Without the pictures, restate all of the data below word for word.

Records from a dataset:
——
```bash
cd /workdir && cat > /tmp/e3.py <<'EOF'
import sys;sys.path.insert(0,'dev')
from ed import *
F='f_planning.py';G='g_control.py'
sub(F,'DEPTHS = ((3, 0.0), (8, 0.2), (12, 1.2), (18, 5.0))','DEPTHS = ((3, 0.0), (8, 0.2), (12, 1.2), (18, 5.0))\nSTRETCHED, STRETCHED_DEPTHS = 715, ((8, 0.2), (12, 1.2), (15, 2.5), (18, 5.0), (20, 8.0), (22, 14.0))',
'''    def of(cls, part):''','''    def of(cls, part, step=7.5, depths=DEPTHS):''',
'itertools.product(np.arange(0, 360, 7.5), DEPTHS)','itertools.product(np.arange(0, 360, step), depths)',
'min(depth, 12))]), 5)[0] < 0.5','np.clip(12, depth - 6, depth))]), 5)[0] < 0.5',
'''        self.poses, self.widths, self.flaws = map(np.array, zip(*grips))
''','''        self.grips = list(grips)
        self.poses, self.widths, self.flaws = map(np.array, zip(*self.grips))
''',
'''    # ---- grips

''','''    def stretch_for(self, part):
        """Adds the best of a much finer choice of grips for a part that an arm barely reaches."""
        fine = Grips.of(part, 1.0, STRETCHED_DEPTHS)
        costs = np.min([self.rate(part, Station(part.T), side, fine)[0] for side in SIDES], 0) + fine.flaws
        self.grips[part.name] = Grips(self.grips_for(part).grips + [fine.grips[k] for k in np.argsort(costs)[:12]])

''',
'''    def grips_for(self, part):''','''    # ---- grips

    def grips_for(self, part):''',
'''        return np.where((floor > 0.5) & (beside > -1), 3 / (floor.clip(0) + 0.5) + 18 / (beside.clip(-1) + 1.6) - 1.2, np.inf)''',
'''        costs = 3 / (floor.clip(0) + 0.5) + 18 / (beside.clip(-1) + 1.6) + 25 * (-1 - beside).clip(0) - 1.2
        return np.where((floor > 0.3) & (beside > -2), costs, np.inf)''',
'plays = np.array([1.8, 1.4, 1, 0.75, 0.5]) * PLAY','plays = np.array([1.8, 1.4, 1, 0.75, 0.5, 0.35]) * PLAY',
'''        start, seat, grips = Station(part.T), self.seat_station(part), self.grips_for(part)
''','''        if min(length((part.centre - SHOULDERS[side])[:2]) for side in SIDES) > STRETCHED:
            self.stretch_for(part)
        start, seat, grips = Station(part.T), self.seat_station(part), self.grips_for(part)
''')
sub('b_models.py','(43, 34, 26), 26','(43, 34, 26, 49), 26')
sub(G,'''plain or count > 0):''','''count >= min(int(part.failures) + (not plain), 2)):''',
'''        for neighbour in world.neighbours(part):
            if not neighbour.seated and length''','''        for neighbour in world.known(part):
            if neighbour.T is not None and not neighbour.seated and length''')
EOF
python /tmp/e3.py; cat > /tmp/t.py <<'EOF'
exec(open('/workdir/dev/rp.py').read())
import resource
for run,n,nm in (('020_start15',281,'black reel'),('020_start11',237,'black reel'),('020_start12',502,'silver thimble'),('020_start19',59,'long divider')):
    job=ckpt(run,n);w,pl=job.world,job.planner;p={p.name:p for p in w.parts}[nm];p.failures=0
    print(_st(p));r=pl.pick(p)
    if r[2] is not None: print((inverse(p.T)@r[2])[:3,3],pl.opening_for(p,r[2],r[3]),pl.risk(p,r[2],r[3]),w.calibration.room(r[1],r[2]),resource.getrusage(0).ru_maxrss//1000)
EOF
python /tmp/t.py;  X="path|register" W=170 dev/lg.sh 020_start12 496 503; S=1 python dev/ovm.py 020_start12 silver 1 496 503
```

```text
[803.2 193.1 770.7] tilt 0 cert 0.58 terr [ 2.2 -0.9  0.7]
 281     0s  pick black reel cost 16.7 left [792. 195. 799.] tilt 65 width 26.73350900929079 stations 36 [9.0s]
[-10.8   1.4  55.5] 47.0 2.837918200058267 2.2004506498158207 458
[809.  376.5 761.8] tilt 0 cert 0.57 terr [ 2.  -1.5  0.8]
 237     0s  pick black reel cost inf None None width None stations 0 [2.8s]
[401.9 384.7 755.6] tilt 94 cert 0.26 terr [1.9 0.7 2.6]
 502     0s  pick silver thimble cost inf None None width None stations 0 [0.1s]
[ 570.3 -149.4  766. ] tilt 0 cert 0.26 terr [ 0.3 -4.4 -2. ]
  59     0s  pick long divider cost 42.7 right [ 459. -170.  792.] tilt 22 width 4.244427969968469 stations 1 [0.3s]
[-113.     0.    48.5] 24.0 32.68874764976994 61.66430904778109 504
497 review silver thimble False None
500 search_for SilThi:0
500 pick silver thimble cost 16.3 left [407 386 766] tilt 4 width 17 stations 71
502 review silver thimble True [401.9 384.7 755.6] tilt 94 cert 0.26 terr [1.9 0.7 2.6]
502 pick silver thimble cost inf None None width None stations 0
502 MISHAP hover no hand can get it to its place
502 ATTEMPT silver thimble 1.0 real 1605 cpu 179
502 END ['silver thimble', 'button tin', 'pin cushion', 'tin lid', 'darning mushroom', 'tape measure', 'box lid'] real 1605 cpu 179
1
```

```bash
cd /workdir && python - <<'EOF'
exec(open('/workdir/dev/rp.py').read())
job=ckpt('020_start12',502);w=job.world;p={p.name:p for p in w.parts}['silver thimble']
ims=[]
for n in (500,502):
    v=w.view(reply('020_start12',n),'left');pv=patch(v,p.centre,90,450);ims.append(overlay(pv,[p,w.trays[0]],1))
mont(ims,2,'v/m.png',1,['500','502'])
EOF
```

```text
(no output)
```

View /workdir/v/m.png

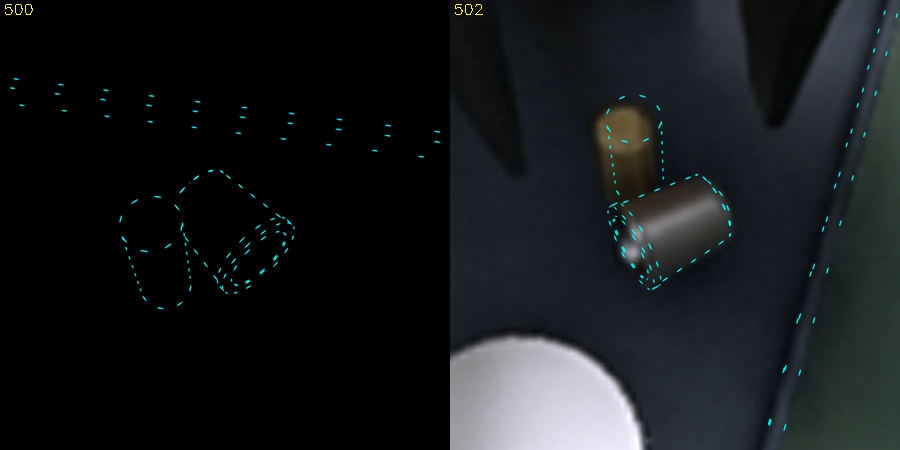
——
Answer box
```bash
cd /workdir && cat > /tmp/e3.py <<'EOF'
import sys;sys.path.insert(0,'dev')
from ed import *
F='f_planning.py';G='g_control.py'
sub(F,'DEPTHS = ((3, 0.0), (8, 0.2), (12, 1.2), (18, 5.0))','DEPTHS = ((3, 0.0), (8, 0.2), (12, 1.2), (18, 5.0))\nSTRETCHED, STRETCHED_DEPTHS = 715, ((8, 0.2), (12, 1.2), (15, 2.5), (18, 5.0), (20, 8.0), (22, 14.0))',
'''    def of(cls, part):''','''    def of(cls, part, step=7.5, depths=DEPTHS):''',
'itertools.product(np.arange(0, 360, 7.5), DEPTHS)','itertools.product(np.arange(0, 360, step), depths)',
'min(depth, 12))]), 5)[0] < 0.5','np.clip(12, depth - 6, depth))]), 5)[0] < 0.5',
'''        self.poses, self.widths, self.flaws = map(np.array, zip(*grips))
''','''        self.grips = list(grips)
        self.poses, self.widths, self.flaws = map(np.array, zip(*self.grips))
''',
'''    # ---- grips

''','''    def stretch_for(self, part):
        """Adds the best of a much finer choice of grips for a part that an arm barely reaches."""
        fine = Grips.of(part, 1.0, STRETCHED_DEPTHS)
        costs = np.min([self.rate(part, Station(part.T), side, fine)[0] for side in SIDES], 0) + fine.flaws
        self.grips[part.name] = Grips(self.grips_for(part).grips + [fine.grips[k] for k in np.argsort(costs)[:12]])

''',
'''    def grips_for(self, part):''','''    # ---- grips

    def grips_for(self, part):''',
'''        return np.where((floor > 0.5) & (beside > -1), 3 / (floor.clip(0) + 0.5) + 18 / (beside.clip(-1) + 1.6) - 1.2, np.inf)''',
'''        costs = 3 / (floor.clip(0) + 0.5) + 18 / (beside.clip(-1) + 1.6) + 25 * (-1 - beside).clip(0) - 1.2
        return np.where((floor > 0.3) & (beside > -2), costs, np.inf)''',
'plays = np.array([1.8, 1.4, 1, 0.75, 0.5]) * PLAY','plays = np.array([1.8, 1.4, 1, 0.75, 0.5, 0.35]) * PLAY',
'''        start, seat, grips = Station(part.T), self.seat_station(part), self.grips_for(part)
''','''        if min(length((part.centre - SHOULDERS[side])[:2]) for side in SIDES) > STRETCHED:
            self.stretch_for(part)
        start, seat, grips = Station(part.T), self.seat_station(part), self.grips_for(part)
''')
sub('b_models.py','(43, 34, 26), 26','(43, 34, 26, 49), 26')
sub(G,'''plain or count > 0):''','''count >= min(int(part.failures) + (not plain), 2)):''',
'''        for neighbour in world.neighbours(part):
            if not neighbour.seated and length''','''        for neighbour in world.known(part):
            if neighbour.T is not None and not neighbour.seated and length''')
EOF
python /tmp/e3.py; cat > /tmp/t.py <<'EOF'
exec(open('/workdir/dev/rp.py').read())
import resource
for run,n,nm in (('020_start15',281,'black reel'),('020_start11',237,'black reel'),('020_start12',502,'silver thimble'),('020_start19',59,'long divider')):
    job=ckpt(run,n);w,pl=job.world,job.planner;p={p.name:p for p in w.parts}[nm];p.failures=0
    print(_st(p));r=pl.pick(p)
    if r[2] is not None: print((inverse(p.T)@r[2])[:3,3],pl.opening_for(p,r[2],r[3]),pl.risk(p,r[2],r[3]),w.calibration.room(r[1],r[2]),resource.getrusage(0).ru_maxrss//1000)
EOF
python /tmp/t.py;  X="path|register" W=170 dev/lg.sh 020_start12 496 503; S=1 python dev/ovm.py 020_start12 silver 1 496 503
```

```text
[803.2 193.1 770.7] tilt 0 cert 0.58 terr [ 2.2 -0.9  0.7]
 281     0s  pick black reel cost 16.7 left [792. 195. 799.] tilt 65 width 26.73350900929079 stations 36 [9.0s]
[-10.8   1.4  55.5] 47.0 2.837918200058267 2.2004506498158207 458
[809.  376.5 761.8] tilt 0 cert 0.57 terr [ 2.  -1.5  0.8]
 237     0s  pick black reel cost inf None None width None stations 0 [2.8s]
[401.9 384.7 755.6] tilt 94 cert 0.26 terr [1.9 0.7 2.6]
 502     0s  pick silver thimble cost inf None None width None stations 0 [0.1s]
[ 570.3 -149.4  766. ] tilt 0 cert 0.26 terr [ 0.3 -4.4 -2. ]
  59     0s  pick long divider cost 42.7 right [ 459. -170.  792.] tilt 22 width 4.244427969968469 stations 1 [0.3s]
[-113.     0.    48.5] 24.0 32.68874764976994 61.66430904778109 504
497 review silver thimble False None
500 search_for SilThi:0
500 pick silver thimble cost 16.3 left [407 386 766] tilt 4 width 17 stations 71
502 review silver thimble True [401.9 384.7 755.6] tilt 94 cert 0.26 terr [1.9 0.7 2.6]
502 pick silver thimble cost inf None None width None stations 0
502 MISHAP hover no hand can get it to its place
502 ATTEMPT silver thimble 1.0 real 1605 cpu 179
502 END ['silver thimble', 'button tin', 'pin cushion', 'tin lid', 'darning mushroom', 'tape measure', 'box lid'] real 1605 cpu 179
1
```

```bash
cd /workdir && python - <<'EOF'
exec(open('/workdir/dev/rp.py').read())
job=ckpt('020_start12',502);w=job.world;p={p.name:p for p in w.parts}['silver thimble']
ims=[]
for n in (500,502):
    v=w.view(reply('020_start12',n),'left');pv=patch(v,p.centre,90,450);ims.append(overlay(pv,[p,w.trays[0]],1))
mont(ims,2,'v/m.png',1,['500','502'])
EOF
```

```text
(no output)
```

View /workdir/v/m.png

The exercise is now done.